我が家では毎年、仲人さんにお中元とお歳暮を贈っている。 今回は主人がネットで見繕ったものを送った。 私よりも彼の方が鼻が利くので。
以前、私が選んで失敗しかけた事があったのだ。 JALUXのカタログを見て、とても惹かれた商品があった。 それは、北坂たまごのプリン。
これがとても美味しそうに見えたので、 「これにしようよ」 と主人に提案すると、彼は難色を示した。 「どうかなあ。こっちの方がいいと思うけれど」 と、彼は別の商品を贈りたがった。 仲人さんは主人の元上司なので、最終決定権は主人にあると思い、私は譲歩して彼の推す品物を贈った。 しかしあのプリン、どうしても食べてみたい。 「じゃあさ、あれはうち用に買おうよ!」 と半ば強引に取り寄せる事にした。 いちいち煩い事は言わない主人なので、シオンがそんなに言うならいいよ、とあっさり買ってくれた。 家に届いた日に早速、夕食後のデザートに開封した。 殻を剥いてカラメル・シロップを掛け、わくわくしながら口に運んだ。 「…………」 無言になる2人。 あれ? 「あんまり美味しくないんですけれど……」 悪い意味で期待を裏切られて呆然とする私。 一方主人は、 「これさ、中はただの卵だから、プリン自体には味が付いていないんだよ。味はキャラメルだけに頼っている訳だから、微妙なんだよね」 と冷静に分析していた。 この時の私の落胆振りと来たら、思い出したくないぐらいだ。 だって安くない物をわざわざ通販で取り寄せて、このざまだよ? 唯一の救いは、仲人さんに贈らなくて良かったという事だろうか。 主人の言う通りにしておいて、本当に良かったと思った。

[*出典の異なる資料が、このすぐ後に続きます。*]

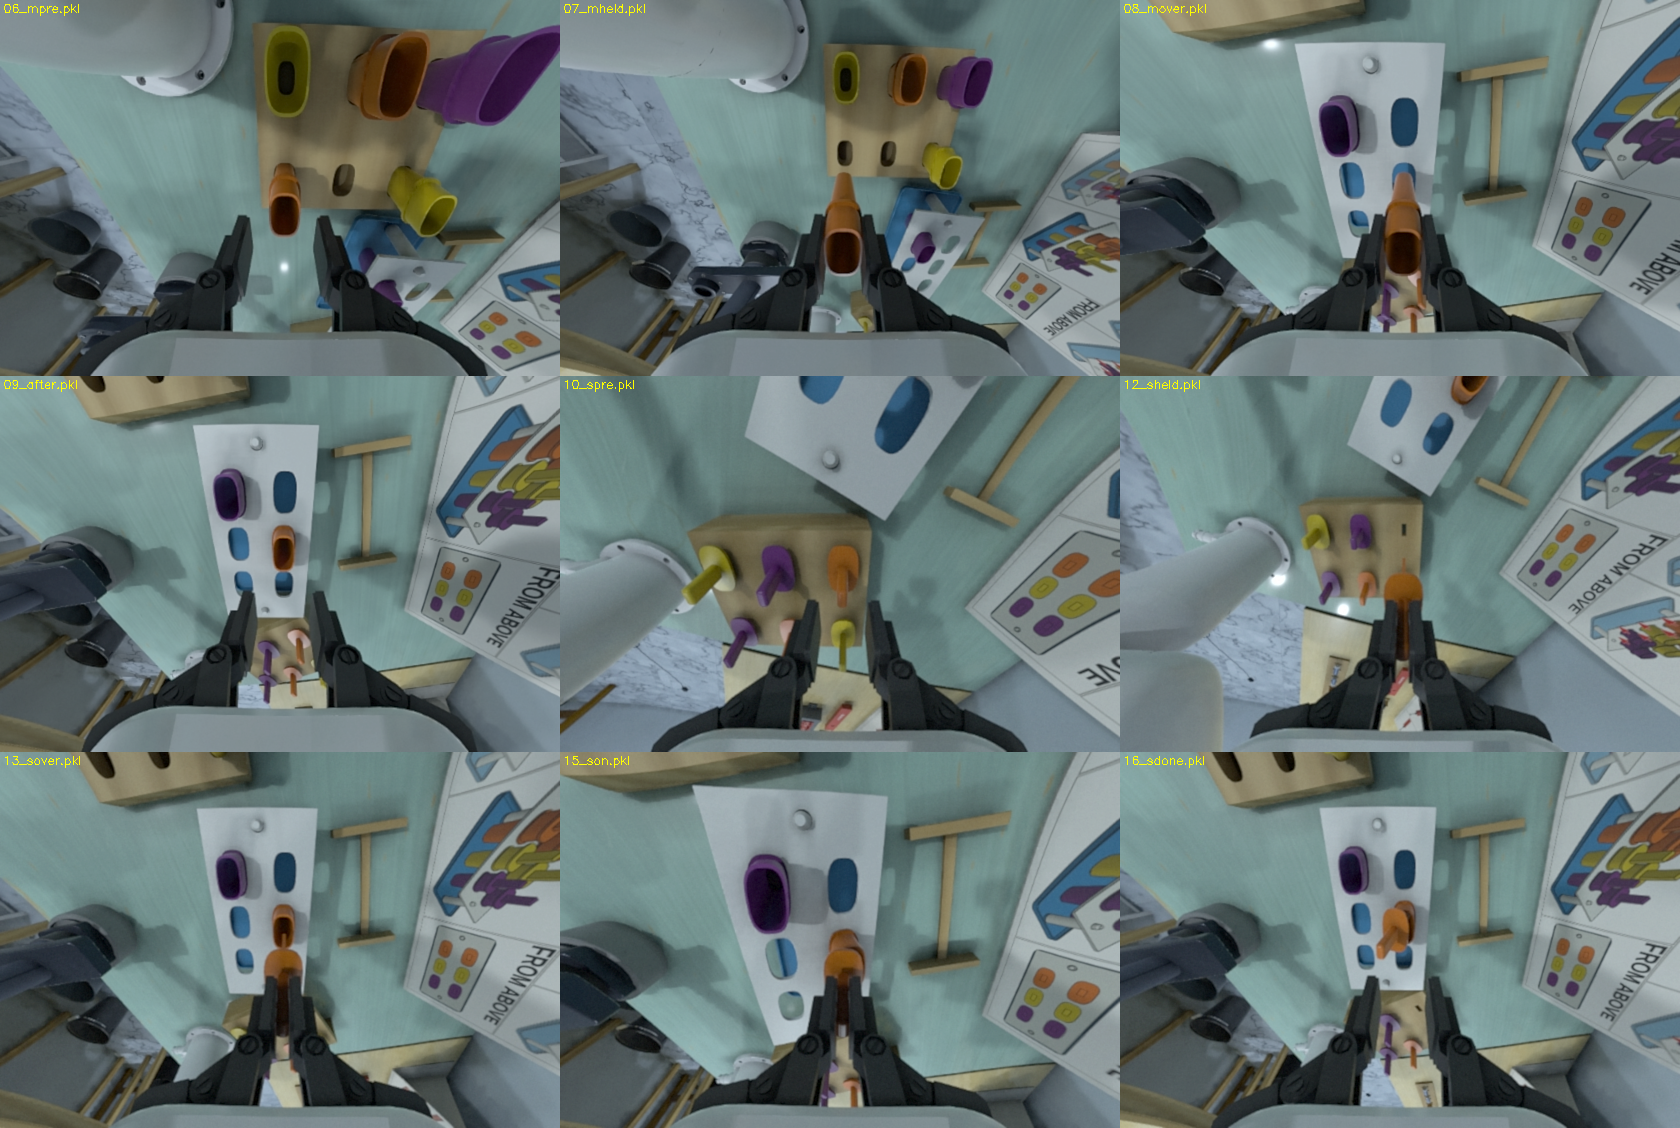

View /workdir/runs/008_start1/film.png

残りのたまごは到底食べる気になれず、翌日主人に職場に持って行って貰った。 食べてくれた同僚達の評価も微妙だったようで、「美味しい」という言葉は終ぞ聞かれず、 「珍しい物を有難う」 というコメントが主流だったそうである。
それなのに、このまるごとプリン、カタログは相変わらず「人気商品」と銘打っている。 私のように、物珍しくて買ってしまう人はいるかも知れないが、リピーターは多くないような気がする。 何でまだこれが売れているんだ……と苦虫を噛み潰す思いでカタログを見ていたら、「※本体には甘みを加えておりません。シロップをかけて、お召し上がりください」と書いてあった。 以前はこの一文は無かった筈。 多分、私のように期待を裏切られた客が苦情を言ったのだろう事は、想像に難くない。 流石に私はそんな事でクレーム入れたりしなかったけれど。 一寸考えたら判る筈じゃん、丸ごとの卵の中身にどうやって味を付けるのだと。 まあ、食べるまで気付かなかった私もかなり馬鹿だけれどさ……。